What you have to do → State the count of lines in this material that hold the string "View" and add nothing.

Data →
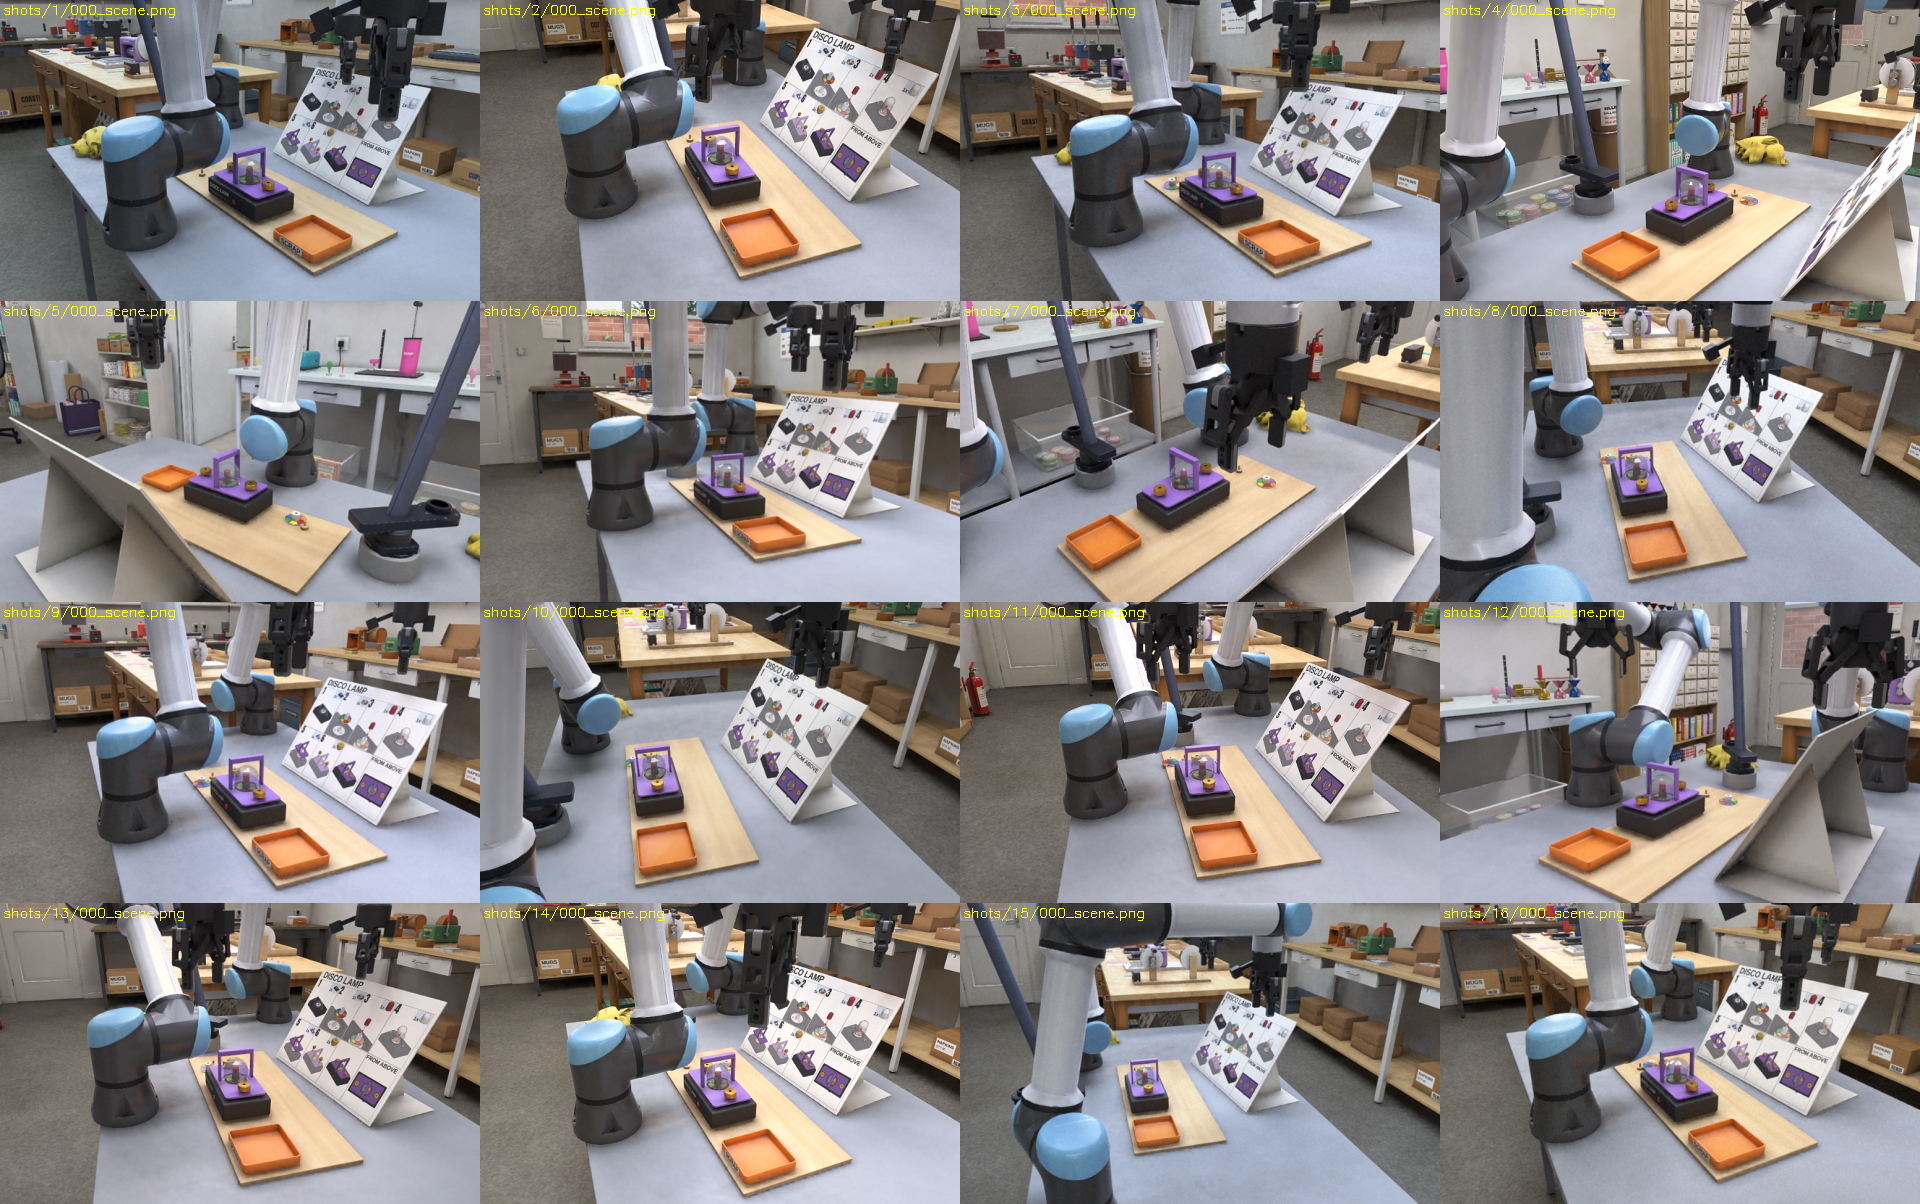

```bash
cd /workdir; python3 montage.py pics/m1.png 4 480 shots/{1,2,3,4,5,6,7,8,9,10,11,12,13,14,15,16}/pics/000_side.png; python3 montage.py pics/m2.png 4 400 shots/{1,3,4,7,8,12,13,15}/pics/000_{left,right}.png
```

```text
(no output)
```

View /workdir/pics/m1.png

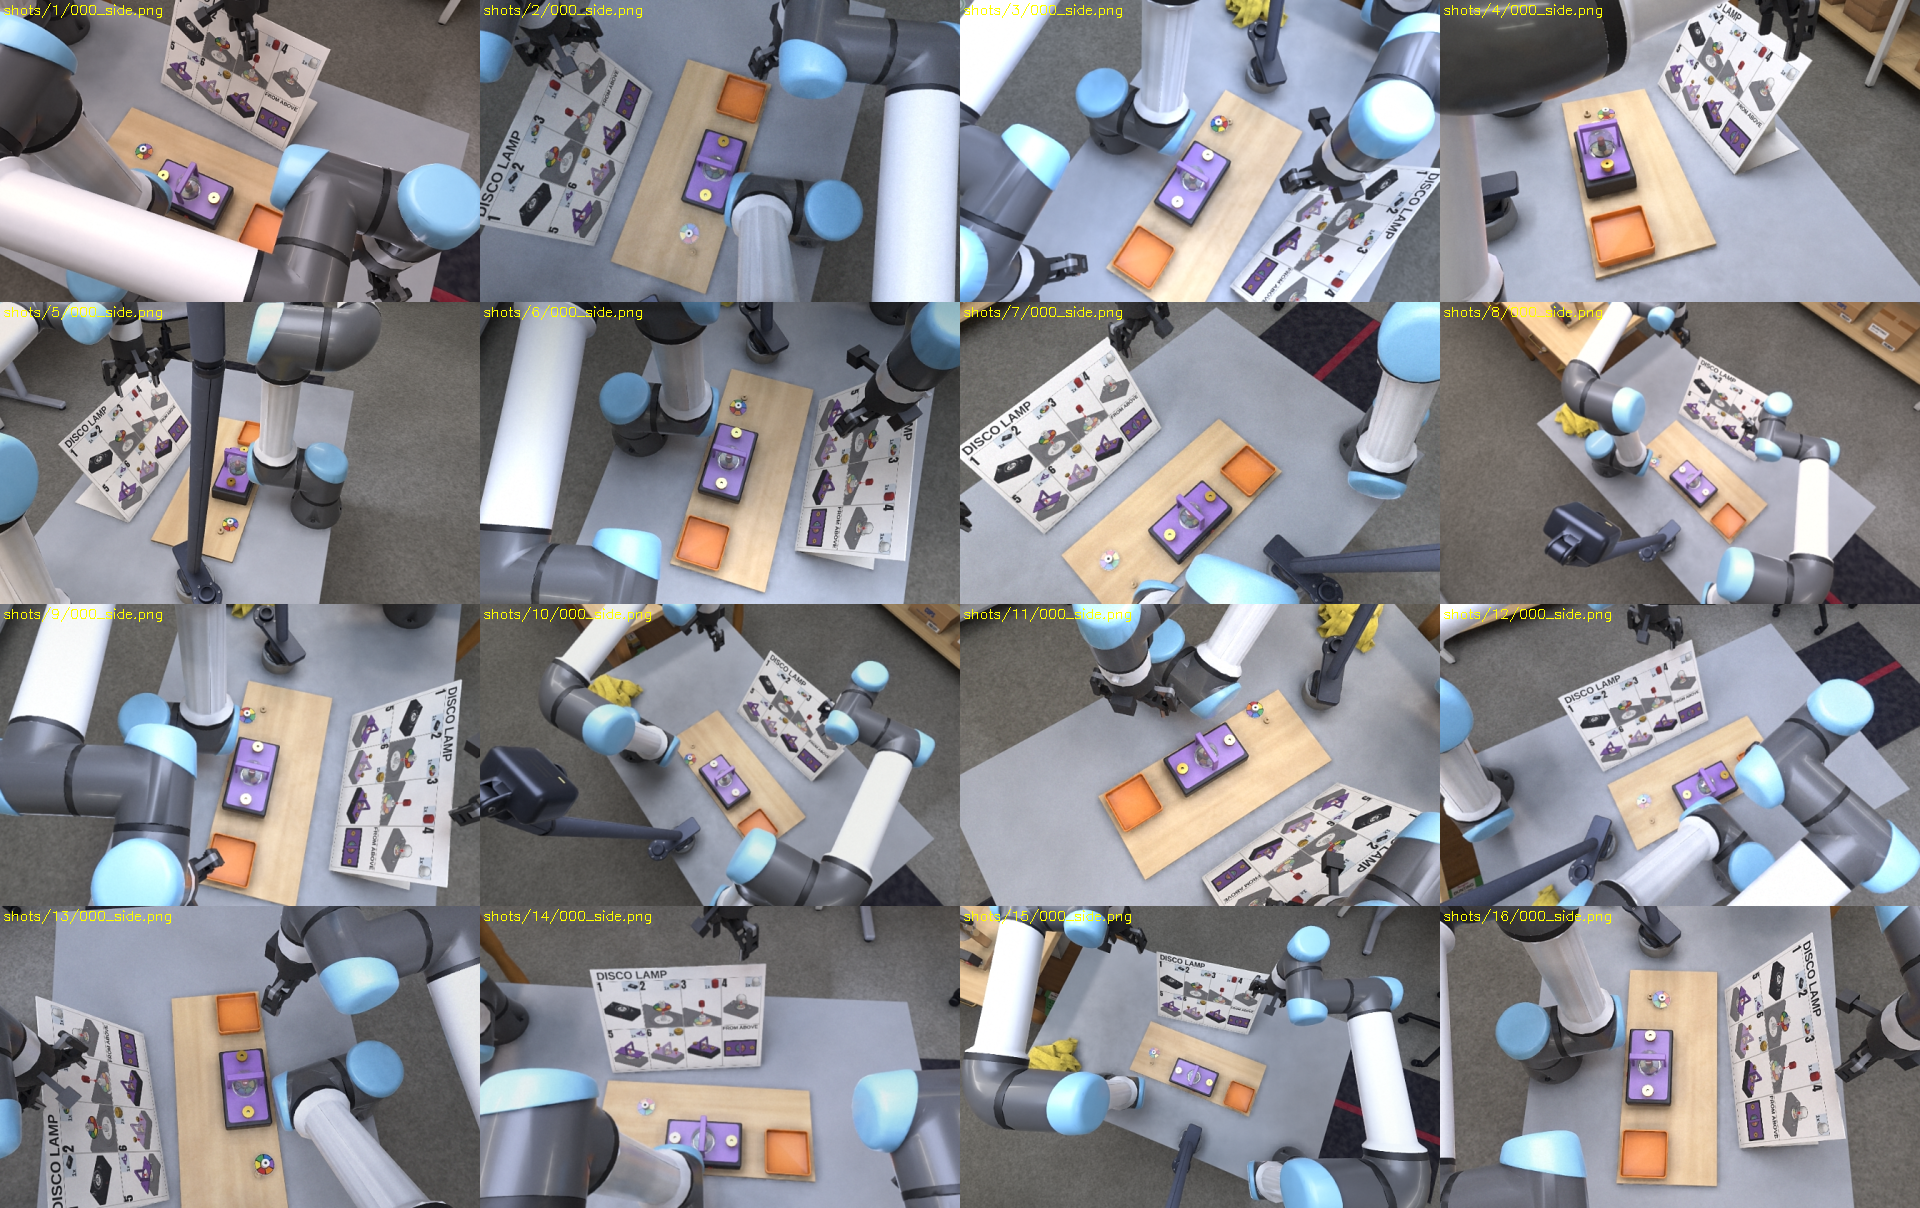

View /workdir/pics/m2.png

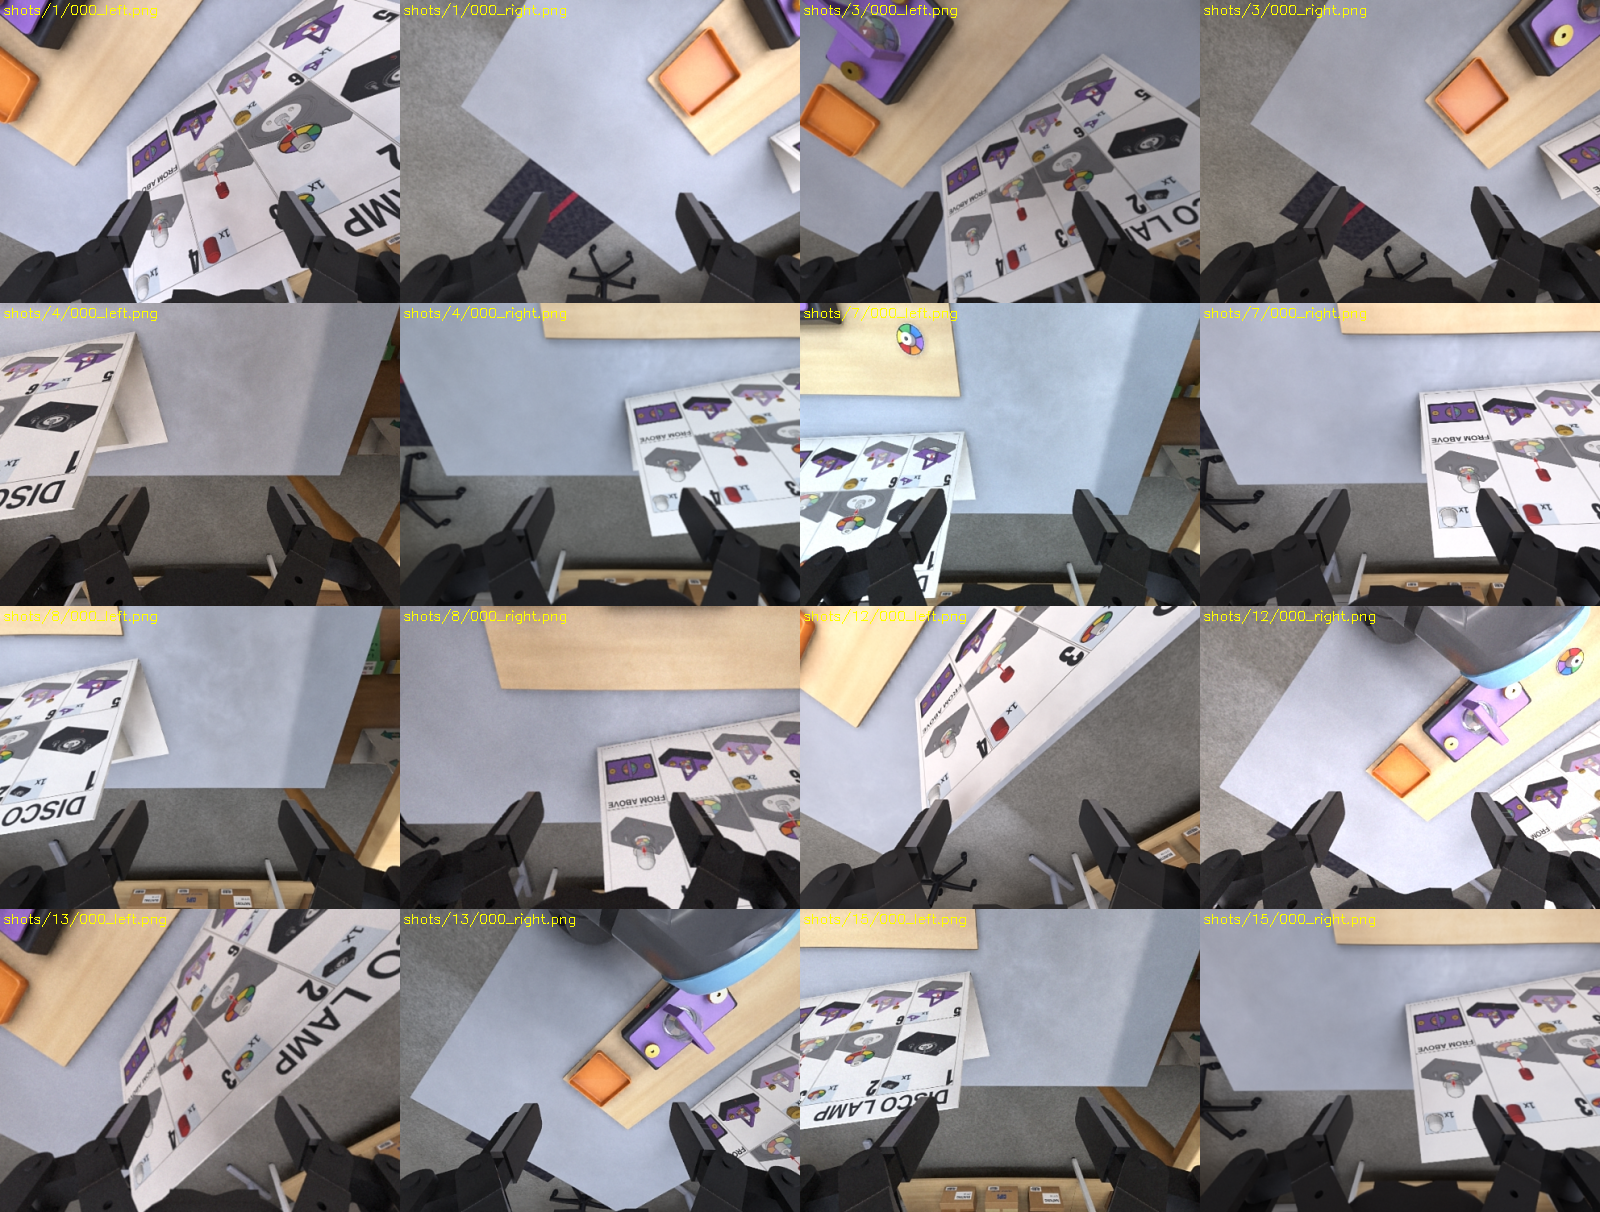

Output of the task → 2